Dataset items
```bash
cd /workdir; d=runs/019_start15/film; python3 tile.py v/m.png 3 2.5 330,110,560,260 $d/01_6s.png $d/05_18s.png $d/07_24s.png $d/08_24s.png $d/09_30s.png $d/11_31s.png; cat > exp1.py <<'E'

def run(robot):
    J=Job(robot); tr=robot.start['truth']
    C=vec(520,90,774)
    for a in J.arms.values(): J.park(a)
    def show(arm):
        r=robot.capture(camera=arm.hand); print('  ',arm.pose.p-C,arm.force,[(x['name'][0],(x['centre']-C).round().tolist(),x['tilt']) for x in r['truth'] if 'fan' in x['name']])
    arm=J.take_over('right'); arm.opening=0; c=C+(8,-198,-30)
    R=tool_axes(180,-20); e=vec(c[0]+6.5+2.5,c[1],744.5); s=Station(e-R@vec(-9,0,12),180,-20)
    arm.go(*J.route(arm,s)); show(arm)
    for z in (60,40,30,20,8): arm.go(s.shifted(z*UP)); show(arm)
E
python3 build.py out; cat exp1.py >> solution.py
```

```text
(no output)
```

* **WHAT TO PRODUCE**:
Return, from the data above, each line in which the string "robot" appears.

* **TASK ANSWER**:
def run(robot):
    J=Job(robot); tr=robot.start['truth']
        r=robot.capture(camera=arm.hand); print('  ',arm.pose.p-C,arm.force,[(x['name'][0],(x['centre']-C).round().tolist(),x['tilt']) for x in r['truth'] if 'fan' in x['name']])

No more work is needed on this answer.